Pour justifier son opposition à l'offre de rachat présentée en janvier dernier par Mittal Steel, indienne de coeur mais néerlandaise de nationalité, la direction du luxembourgeois Arcelor avançait un certain nombre d'arguments parfaitement crédibles : essentiellement composée d'actions Mittal, dont 88 % se trouvent entres les mains de la famille du fondateur, ce qui ne garantissait pas une transparence exemplaire, la valorisation de l'offre dépendait entièrement du cours d'une action dont les performances récentes sont bien inférieures à celles du titre d'Arcelor. Par ailleurs, l'outil industriel de Mittal, à l'image du complexe de Termitau, intégrant mines de fer et de charbon, production de coke et d'acier, ne serait qu'un assemblage d'aciéries vieillissantes rachetées au fil des privatisations de l'Europe de l'est, à la productivité faible et à la technologie bas de gamme. En l'absence de tout véritable projet industriel, Mittal chercherait en fait à mettre la main sur le savoir-faire d'Arcelor, et à récupérer sa trésorerie pour moderniser ses propres implantations. Et les relations de longue date entre Arcelor et Mittal, acquéreur en 1999 d'Unimetal, ne sauraient constituer une raison valable.
Ce discours n'a sans doute pas suffisamment convaincu les détenteurs du capital, comme n'ont pas suffit la carotte, par laquelle on rachète, non pas les actions, mais les actionnaires, ni le bâton, cette combine juridique qui retranche Dofasco des actifs du groupe. Face au risque de voir le parvenu indien, après l'amélioration de son offre, emporter le morceau, Arcelor brûle ses fourneaux : vendredi 26 mai, en plein milieu du pont de l'ascension, le groupe annonce sa fusion avec le russe SeverStal.

L'opération, il est vrai, ne présente que des avantages : construit à partir d'un de ces célèbres combinats de l'époque soviétique, l'outil industriel de SeverStal comprend mines de fer et de charbon et production de coke, assurant ainsi un approvisionnement sûr en matières premières. Propriété d'un unique actionnaire,  Alexey Mordashov, qui apportera les 82,57 % du capital qu'il détient en propre, la société russe offre de parfaites garanties de transparence : dans l'ordre de l'indice de corruption publié annuellement par Transparency International, la Russie occupe en effet la 126ème place sur 159 là où les Pays-Bas, terre d'asile de Mittal Steel, sont en 11ème position. De plus, Arcelor et SeverStal se fréquentent depuis bien longtemps, puisqu'il ont inauguré de concert une unité de galvanisation en avril 2006. L'opération, enfin, valorisera l'action Arcelor, qui valait 34 euros la veille, à 44 euros.

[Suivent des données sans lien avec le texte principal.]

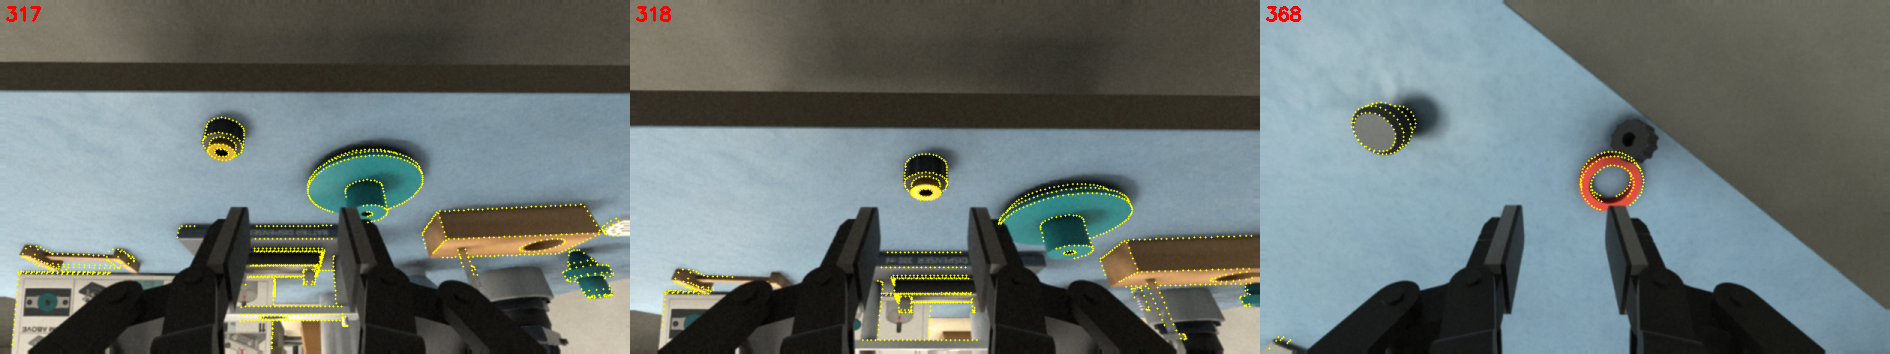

Le marché, l'éternel sceptique, ne paraît pas du même avis puisque, au soir de l'annonce, l'action, unique baisse du CAC 40, perdait 3 %, tandis que les agences de notation se montraient, à leur habitude, réservées. Au fond, la principale nouveauté de ce projet de mariage sera que l'actuelle direction d'Arcelor y conservera ses places. D'où l'on conclura, provisoirement, que, pour la vieille aristocratie industrielle, le nouveau riche sera fréquentable s'il s'agit d'un oligarque russe et pas d'un entrepreneur d'origine indienne, et s'il prend la peine d'assurer aux barons de l'acier le maintien de leurs privilèges. Et l'avenir se chargera de dire si le futur Président non-exécutif et actionnaire de référence d'Arcelor, désormais propriétaire de 32 % des parts, le jeune quadragénaire Alexey Mordashov, se contentera longtemps de jouer les utilités.